Devenu un auteur établi et un écrivain reconnu, il est aussi un grand habitué des soirées hollywoodiennes. On peut dire sans caricaturer qu’entre Berlin et Hollywood, en passant par Vienne, Paris et Londres, Isherwood vit dans une bulle, bien au dessus du commun des simples gens.
Cette même année, Donald Bachardy a 18 ans. Il en paraît 15. Sans diplôme universitaire, il travaille comme vendeur dans une épicerie. Il est fils de mécanicien et d’une mère au foyer. Ses passe-temps révèlent deux aspects de sa personnalité.
C’est un passionné de cinéma qui court les premières pour apercevoir des stars. Il collectionne les photos d’actrices et utilise des cahiers pour conserver ses précieux autographes et faire divers collages. Le deuxième est la plage gay de Santa Monica, où il se rend en petite tenue. De leur rencontre sur cette fameuse plage, Isherwood se rappellera du maillot du jeune homme comme d’ « un véritable appel au viol ». Tous les éléments d’un plan cul sans lendemain étaient réunis. Leurs histoire durera pourtant 30 ans !
Edward Carpenter and George Merill
Sorti d’un bidonville de Sheffield et sans éducation, George Merrill est issu d’une famille de neuf enfants mais il est le seul à se dévouer entièrement à sa maman. Il aime coudre, assembler des morceaux de tissus pour en faire des couettes et des dessus-de-lits mais également faire des robes et des chemises pour les poupées. C’est par la couture qu’il entrera dans le monde du travail et gagnera ses premiers sous. C’est aussi par son amour du rangement et de la vie domestique qu’il enchaînera les petits boulots mal payés. Tour à tour homme de ménage, domestique ou responsable de l’entretien des machines à l’usine, George Merrill tient davantage de la fée du logis que de l’ouvrier.

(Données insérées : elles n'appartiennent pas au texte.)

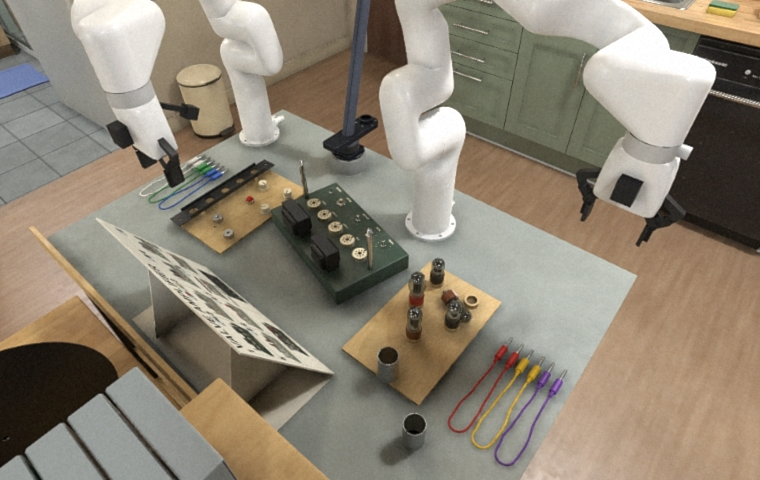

C’est dans un train, en 1891 que le poète et philosophe Edward Carpenter fait sa connaissance. Il a 47 ans, George Merrill en a 25. Leur histoire durera 37 ans.
Dans un manuscrit vieux de presque 100 ans, jamais publié et sobrement intitulé « George Merrill, a true history and study of psychology », Carpenter raconte son compagnon, leur rencontre, leurs débuts dans le secret et leur longue vie commune. C’est une longue lettre pleine d’anecdotes sur George Merrill, sur ses centres d’intérêts, ses goûts artistiques et son côté féminin. Le point d’orgue du document raconte avec force détails le jour où George est venu vivre avec Edward Carpenter sous le même toit. C’était le 2 février 1898, en début d’après-midi. Le poète et philosophe se souvient même qu’il pleuvait et qu’il s’était donné du mal pour maintenir le feu dans la cheminée toute la matinée.
Karl Lagerfeld et Baptiste Giabiconi
Pour finir, à la mort du légendaire couturier et à la surprise générale, le jeune mannequin Baptiste Giabiconi se retrouve au premier rang sur la liste des héritiers. Un héritage de plusieurs millions d’euros. L’histoire fait encore les choux gras de la presse people.
Critiqué de toute part, voire même traité de pute, Giabiconi rétorquera avec bon sens : « Est-ce qu’on laisse une partie d’héritage à une pute ? ». De son côté, et de son vivant, Lagarfeld parlait plutôt du jeune homme comme de sa muse. Tout est dit.